Tips

How to avoid buying a flood-damaged car

Tuesday, February 5, 2019by  PEMCO Insurance

​When you're shopping for a used car, the last worry that might cross your mind is whether or not the car you're considering has ever been damaged in a flood. Yet each year, thousands of cars that never should be resold make it out on the streets again, often to unwitting buyers.

Despite what you may have heard, it's possible for flood-damaged cars to be sold without "flood" appearing on the title. Some states allow "rebuilt" or "salvage" to appear, and unscrupulous sellers launder branded titles by repeatedly transferring ownership state-to-state and retitling the car until the warning is lost.

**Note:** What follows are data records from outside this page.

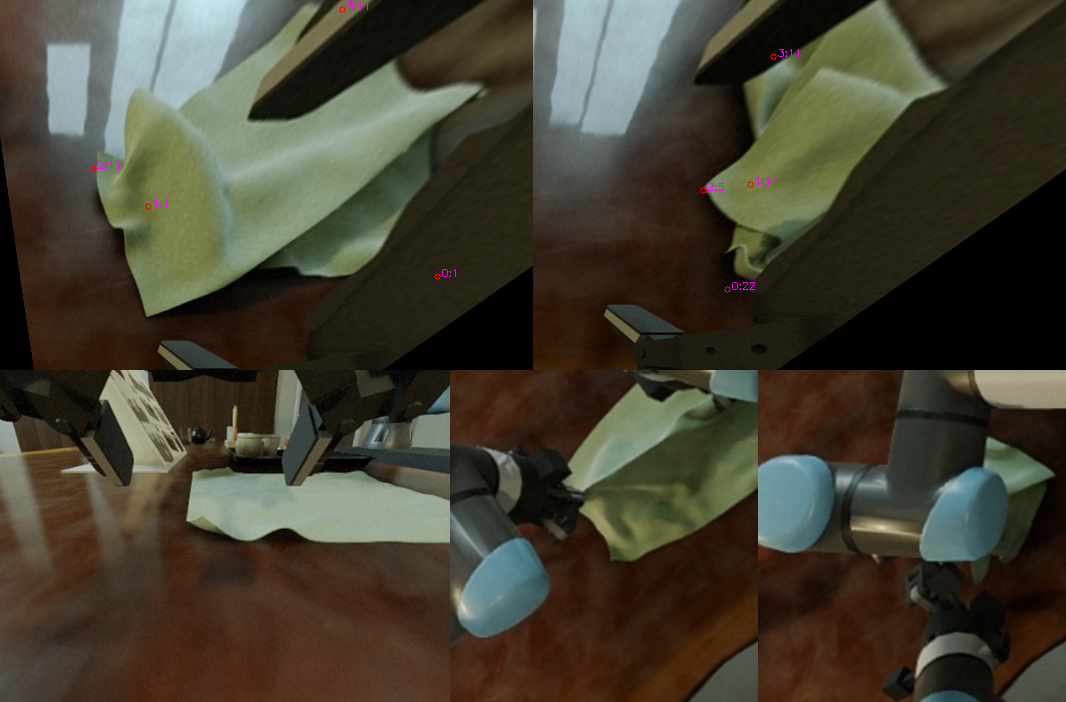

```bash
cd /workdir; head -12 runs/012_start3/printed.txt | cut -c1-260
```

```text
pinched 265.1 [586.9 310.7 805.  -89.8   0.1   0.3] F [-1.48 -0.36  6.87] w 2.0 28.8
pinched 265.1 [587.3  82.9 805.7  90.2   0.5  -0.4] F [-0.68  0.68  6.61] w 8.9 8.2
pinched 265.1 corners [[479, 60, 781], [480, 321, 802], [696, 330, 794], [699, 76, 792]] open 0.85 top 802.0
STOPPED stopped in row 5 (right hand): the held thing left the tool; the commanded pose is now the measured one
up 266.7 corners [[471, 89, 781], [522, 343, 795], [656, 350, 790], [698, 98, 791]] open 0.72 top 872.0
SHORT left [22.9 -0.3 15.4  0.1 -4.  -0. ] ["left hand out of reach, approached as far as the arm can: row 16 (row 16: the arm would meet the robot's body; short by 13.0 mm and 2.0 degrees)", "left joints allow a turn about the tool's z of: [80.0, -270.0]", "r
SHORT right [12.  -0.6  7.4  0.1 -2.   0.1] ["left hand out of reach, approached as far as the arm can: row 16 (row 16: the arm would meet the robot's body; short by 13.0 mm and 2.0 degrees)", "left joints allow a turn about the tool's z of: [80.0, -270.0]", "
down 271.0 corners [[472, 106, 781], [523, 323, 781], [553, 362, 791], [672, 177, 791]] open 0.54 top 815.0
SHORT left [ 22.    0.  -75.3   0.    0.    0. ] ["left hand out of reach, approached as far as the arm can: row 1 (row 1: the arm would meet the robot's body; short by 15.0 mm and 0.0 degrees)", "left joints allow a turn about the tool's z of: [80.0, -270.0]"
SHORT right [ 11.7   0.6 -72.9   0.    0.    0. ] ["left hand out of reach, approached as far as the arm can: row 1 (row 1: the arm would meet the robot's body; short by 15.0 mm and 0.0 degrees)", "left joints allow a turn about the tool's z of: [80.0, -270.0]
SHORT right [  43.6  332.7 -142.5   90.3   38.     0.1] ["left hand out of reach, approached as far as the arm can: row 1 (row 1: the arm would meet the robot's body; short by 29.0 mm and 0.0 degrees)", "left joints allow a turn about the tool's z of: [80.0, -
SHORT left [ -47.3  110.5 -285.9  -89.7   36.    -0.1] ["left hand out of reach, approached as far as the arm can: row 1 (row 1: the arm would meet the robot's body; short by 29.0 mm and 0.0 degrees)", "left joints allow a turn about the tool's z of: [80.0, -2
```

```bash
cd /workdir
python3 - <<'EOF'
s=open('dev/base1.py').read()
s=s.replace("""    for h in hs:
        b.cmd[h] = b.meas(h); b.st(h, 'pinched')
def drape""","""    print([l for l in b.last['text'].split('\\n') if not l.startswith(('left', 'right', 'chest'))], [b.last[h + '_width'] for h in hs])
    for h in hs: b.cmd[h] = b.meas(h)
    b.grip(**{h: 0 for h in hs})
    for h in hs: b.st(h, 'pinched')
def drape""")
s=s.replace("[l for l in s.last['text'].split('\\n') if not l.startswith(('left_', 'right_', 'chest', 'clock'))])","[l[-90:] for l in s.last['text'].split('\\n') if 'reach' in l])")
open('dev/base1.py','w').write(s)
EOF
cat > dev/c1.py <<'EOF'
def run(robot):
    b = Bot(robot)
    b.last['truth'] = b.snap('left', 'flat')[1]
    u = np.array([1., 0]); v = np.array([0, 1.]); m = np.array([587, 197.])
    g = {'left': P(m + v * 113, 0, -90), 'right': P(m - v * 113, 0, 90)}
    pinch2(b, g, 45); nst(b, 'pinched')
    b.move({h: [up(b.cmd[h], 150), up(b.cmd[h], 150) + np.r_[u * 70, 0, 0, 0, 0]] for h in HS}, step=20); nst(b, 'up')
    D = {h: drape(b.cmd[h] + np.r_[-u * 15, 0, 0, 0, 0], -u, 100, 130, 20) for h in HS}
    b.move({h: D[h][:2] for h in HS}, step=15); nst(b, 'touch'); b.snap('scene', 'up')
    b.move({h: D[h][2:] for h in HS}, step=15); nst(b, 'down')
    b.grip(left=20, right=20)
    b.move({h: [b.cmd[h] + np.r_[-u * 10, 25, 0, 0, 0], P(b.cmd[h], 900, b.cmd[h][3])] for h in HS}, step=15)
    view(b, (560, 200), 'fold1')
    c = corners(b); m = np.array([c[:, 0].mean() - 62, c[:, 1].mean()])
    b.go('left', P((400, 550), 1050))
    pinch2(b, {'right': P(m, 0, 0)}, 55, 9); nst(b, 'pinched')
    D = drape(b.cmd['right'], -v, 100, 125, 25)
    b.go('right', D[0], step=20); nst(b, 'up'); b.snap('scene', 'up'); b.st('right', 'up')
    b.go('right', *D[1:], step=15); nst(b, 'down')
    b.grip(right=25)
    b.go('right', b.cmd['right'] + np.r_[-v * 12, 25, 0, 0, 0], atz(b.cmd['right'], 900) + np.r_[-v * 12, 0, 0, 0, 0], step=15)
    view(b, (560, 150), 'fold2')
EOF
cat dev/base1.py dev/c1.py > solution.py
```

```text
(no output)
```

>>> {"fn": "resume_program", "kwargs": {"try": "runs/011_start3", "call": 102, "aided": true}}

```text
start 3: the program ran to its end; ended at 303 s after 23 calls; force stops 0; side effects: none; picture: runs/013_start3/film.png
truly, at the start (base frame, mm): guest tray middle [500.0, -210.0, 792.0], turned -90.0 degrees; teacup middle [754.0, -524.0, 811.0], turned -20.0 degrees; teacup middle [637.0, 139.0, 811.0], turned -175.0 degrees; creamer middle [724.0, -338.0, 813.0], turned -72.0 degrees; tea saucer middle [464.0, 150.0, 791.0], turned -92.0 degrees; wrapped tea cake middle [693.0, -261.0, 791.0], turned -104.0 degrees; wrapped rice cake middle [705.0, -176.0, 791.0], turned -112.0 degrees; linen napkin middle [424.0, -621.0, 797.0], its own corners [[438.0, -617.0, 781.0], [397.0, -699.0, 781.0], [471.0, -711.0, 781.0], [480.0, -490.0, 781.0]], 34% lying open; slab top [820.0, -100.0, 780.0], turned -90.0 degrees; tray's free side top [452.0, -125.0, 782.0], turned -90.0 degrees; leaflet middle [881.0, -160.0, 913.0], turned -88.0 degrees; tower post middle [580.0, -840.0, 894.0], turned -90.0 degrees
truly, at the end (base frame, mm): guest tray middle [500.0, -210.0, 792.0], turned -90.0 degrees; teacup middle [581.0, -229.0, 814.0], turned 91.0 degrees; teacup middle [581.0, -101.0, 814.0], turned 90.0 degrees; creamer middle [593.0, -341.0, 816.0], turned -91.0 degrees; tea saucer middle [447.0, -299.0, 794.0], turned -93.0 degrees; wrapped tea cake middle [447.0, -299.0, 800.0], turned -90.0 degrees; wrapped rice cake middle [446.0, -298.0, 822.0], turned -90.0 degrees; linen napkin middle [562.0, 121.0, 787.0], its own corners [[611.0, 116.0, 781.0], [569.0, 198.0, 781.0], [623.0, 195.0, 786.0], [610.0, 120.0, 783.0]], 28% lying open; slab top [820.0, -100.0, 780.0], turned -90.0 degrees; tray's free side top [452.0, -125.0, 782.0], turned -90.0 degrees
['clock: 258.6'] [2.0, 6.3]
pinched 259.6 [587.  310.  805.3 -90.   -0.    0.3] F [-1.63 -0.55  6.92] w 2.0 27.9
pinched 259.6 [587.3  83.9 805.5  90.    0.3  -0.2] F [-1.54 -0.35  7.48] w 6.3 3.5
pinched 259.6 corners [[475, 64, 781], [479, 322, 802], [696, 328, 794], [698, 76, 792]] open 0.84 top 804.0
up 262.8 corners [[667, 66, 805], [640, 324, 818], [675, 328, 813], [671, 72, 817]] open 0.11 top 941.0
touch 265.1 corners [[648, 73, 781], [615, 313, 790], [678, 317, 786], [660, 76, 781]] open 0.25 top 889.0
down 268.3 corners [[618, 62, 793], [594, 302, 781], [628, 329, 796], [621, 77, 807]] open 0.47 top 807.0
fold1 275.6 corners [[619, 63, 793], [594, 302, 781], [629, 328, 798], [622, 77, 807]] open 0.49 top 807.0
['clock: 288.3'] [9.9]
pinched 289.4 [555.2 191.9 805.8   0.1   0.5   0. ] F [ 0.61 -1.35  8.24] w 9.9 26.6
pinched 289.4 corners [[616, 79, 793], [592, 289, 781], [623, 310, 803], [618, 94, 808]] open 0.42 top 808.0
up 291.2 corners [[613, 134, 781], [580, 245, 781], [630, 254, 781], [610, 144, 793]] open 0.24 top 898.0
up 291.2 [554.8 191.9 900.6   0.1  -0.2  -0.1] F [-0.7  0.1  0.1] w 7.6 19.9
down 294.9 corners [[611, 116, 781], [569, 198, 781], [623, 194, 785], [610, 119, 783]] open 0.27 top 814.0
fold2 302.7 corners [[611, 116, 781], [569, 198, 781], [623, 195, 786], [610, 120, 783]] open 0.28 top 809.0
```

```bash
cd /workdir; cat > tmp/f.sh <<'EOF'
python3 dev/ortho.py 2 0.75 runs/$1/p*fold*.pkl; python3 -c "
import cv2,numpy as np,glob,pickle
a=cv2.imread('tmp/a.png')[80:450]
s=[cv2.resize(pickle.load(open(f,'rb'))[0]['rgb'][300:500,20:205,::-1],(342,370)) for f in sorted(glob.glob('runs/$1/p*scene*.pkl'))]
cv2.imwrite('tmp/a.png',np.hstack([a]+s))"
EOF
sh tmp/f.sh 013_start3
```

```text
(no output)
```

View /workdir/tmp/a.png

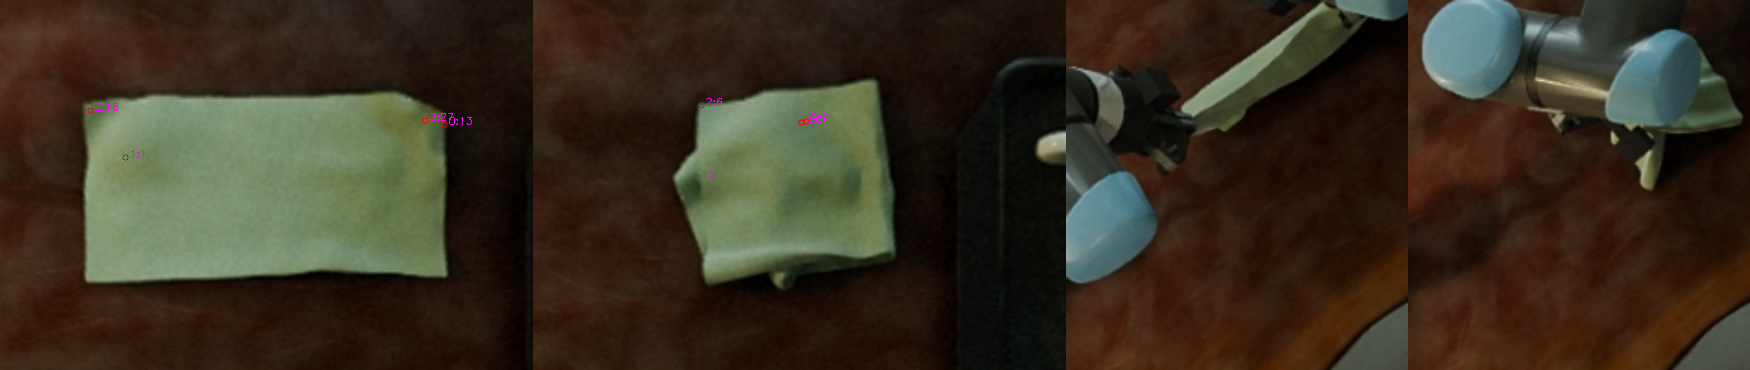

That's a problem because flood-damaged cars are unsafe. Water compromises onboard computer systems and wiring, damaging everything from airbag components to dashboard displays.

 You can protect yourself by checking for signs of flood damage:

  • Look for mud and debris on the on brackets or panels where it couldn't naturally settle. Also look for a water line on the interior of the car. 
  • Flex wires under the dashboard to see if they bend or crack. Wet wires become brittle after drying and are prone to failure. 
  • Turn on the lights and look closely. They may still show evidence of a water line on lenses. 
  • Pay attention to musty odors. If carpeting doesn't match the interior or fits loosely, it may have been replaced. 
  • Check rubber drain plugs under the car and on the bottoms of doors for evidence that they may have been removed.
  •  Insist on a pre-purchase inspection by your own mechanic. He or she can perform tests and spot signs of water damage that may not be apparent to you. That might include popping off a door panel to check for a water line.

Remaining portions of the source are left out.